Женщина из бедного мира | страница 17



Но странное дело: когда Конрад бывал у нас, я ревновала и портила ему настроение, а уходил — я ощущала невероятную тоску по нему. Я очень хорошо понимала, что не в наших силах что-либо изменить, прошлого не вычеркнешь. Не говоря уже о том, что и у меня, не только у Конрада, было свое «прошлое», связанное даже с этим же местом. Но почему мои прошлые воспоминания не огорчали меня, почему я вспоминала их скорее с удовлетворением, чем с чувством отвращения? Уж не приписала ли я Конраду все то, что пережила сама, и не потому ли я не могла простить ему, что видела в нем то же, что и в себе? Ведь я в какой-то мере наслаждалась жизнью и не могла этого забыть, как же мог забыть Конрад, если жил так же? Эта женская логика чувств не позволяла мне свыкнуться с тем, что есть, и примириться с Конрадом. Я, конечно, понимала, что делаю глупости, но сознание этого, когда находило «настроение», нисколько не останавливало меня от повторения тех же глупостей.

А потом я опять сидела одна и считала часы, когда вернется Конрад. На дворе была уже весна, но холодная и дождливая. Холодно было и у меня на душе. Казалось, что никакого «настоящего» счастья я еще не испытала и никогда не испытаю его. Мне было всего девятнадцать лет, но я уже столько пережила, столько перетерпела. Так, по крайней мере, я думала — и сама себе казалась несчастной.

День прошел, и наступил вечер. В окне дома, что стоял напротив, я увидела силуэт молодой женщины с ребенком: она была матерью. «Она счастлива? — спросила я себя. — Несомненно».

Мысли приходили и уходили. Когда и где им будет конец? Лишь только в земле, в могиле, куда не долетает никакой отзвук этого жестокого мира.

5

Так вот и перемежались мои дни: те, когда Конрад был со мной, и те, когда его не было. Первые я называла красными, другие — белыми. Первые проходили как мгновение: мы дурачились как дети, Конрад радовался, смеялся, я была счастлива, и в счастье не считала часов. Другие тянулись целую вечность, я ничем не могла их заполнить, и в цепи моих переживаний образовался ряд пробелов, пустых мест, не имевших никакой ценности. Но случалось, что и те, белые, дни бывали богаты впечатлениями. Одни гасли сразу, иные держались в памяти подольше.

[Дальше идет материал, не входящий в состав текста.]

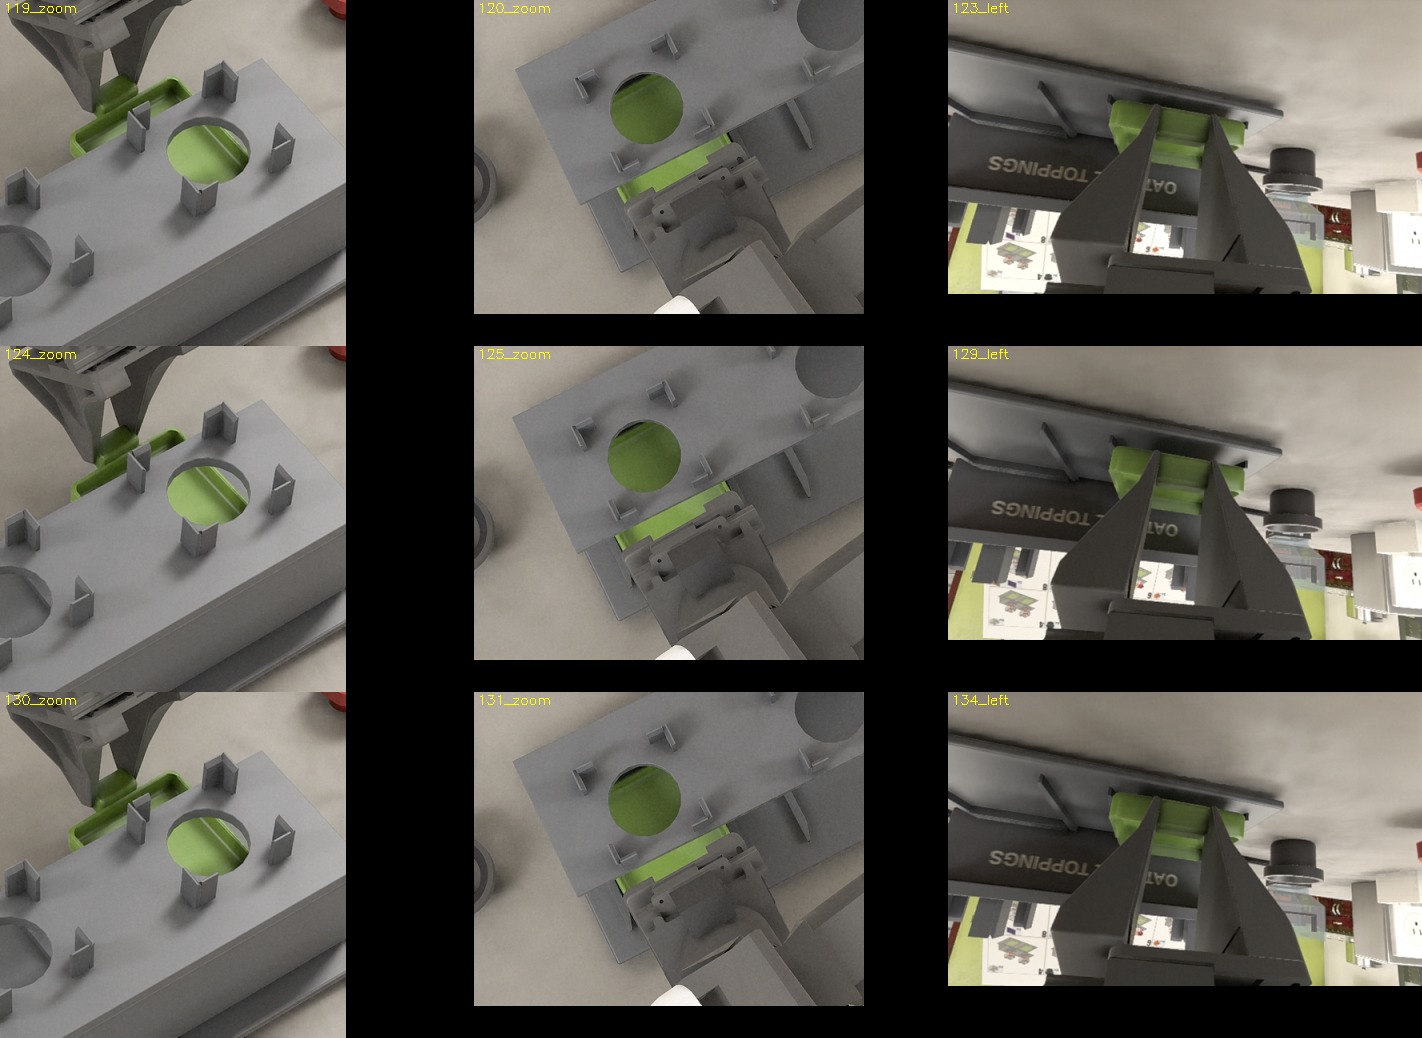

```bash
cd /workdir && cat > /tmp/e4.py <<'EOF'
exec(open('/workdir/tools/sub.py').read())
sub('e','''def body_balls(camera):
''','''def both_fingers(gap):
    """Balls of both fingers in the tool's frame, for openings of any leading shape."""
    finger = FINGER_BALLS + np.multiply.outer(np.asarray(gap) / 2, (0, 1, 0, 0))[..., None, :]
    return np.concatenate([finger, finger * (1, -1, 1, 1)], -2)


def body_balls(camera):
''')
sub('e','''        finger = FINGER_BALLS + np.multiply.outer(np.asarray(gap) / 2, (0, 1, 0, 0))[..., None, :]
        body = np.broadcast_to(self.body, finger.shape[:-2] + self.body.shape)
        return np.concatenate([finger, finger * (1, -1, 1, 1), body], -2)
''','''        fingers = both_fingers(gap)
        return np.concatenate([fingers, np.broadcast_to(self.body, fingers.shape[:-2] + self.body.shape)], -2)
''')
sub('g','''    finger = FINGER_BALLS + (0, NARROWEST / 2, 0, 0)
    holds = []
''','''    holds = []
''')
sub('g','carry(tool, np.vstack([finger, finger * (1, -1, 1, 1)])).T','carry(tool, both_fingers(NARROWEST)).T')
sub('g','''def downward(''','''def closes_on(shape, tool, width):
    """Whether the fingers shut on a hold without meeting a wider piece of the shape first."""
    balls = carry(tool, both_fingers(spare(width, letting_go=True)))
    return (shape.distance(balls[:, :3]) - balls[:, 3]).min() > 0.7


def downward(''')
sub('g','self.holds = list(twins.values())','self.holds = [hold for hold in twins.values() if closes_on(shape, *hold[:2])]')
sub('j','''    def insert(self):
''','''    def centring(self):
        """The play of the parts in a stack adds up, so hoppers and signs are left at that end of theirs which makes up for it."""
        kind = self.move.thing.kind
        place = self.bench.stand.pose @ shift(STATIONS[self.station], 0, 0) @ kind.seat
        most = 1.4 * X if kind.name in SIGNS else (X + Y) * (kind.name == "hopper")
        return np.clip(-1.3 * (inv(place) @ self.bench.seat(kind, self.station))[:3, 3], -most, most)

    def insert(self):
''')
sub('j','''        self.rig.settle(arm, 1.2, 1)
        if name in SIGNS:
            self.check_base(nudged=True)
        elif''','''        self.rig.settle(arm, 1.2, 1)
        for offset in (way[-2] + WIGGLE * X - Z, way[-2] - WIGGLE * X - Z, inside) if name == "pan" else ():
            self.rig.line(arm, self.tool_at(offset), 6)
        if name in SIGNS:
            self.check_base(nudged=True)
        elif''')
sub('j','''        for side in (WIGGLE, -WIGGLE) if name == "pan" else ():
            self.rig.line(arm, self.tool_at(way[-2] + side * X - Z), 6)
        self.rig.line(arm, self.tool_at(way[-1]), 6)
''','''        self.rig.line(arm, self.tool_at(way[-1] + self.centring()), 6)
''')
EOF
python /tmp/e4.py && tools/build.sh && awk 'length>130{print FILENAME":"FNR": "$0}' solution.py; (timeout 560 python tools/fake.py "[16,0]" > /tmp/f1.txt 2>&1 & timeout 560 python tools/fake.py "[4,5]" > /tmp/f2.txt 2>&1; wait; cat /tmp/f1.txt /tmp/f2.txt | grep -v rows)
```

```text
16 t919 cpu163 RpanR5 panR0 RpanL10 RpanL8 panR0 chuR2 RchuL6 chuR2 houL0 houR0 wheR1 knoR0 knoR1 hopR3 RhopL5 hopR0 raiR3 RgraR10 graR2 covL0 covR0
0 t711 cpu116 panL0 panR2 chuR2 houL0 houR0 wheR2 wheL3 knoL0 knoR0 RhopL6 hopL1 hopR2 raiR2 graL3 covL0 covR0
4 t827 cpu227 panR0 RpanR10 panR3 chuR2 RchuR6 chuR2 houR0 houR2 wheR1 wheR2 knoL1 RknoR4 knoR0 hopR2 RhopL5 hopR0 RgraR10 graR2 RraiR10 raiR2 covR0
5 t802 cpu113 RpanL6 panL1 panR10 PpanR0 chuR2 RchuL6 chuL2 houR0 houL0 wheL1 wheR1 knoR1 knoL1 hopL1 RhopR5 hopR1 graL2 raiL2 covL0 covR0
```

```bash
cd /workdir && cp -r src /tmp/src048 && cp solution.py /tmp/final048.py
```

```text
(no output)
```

Припоминаю один вечер в «Ванемуйне»[2], — я пошла туда с однокашницей Элли, которая приехала сдавать экзамен по латинскому языку. Пошла против желания, словно предчувствуя нечто недоброе. Но предчувствие это на самом деле не исполнилось. Вечер прошел спокойно, но приятно. Я познакомилась с молодым студентом, прогуливалась и танцевала с ним и не хочу скрывать: мне было весьма весело. У меня осталось впечатление о нем, как о вежливом, воспитанном, весьма начитанном молодом человеке. Сколько-нибудь значительного влияния на меня это знакомство не оказало. Но он был все же увлечен мною, по крайней мере, дал это понять. И тут я должна признаться, что с удовольствием слушала его комплименты: они приятно щекотали мое женское самолюбие. Убеждена, что молодой девушке иногда просто необходим такой невинный флирт. Тогда он, во всяком случае, помог отогнать мою тоску и дал моему воображению пищу и на следующие дни. Представился случай сравнить того молодого человека с Конрадом и прийти к выводу, что к Конраду я питаю все же серьезные чувства. Я убедилась, что Конрад для меня незаменим, что другого такого, как он, я уже не найду. С другими я могла провести в беспечной беседе час-другой — и все.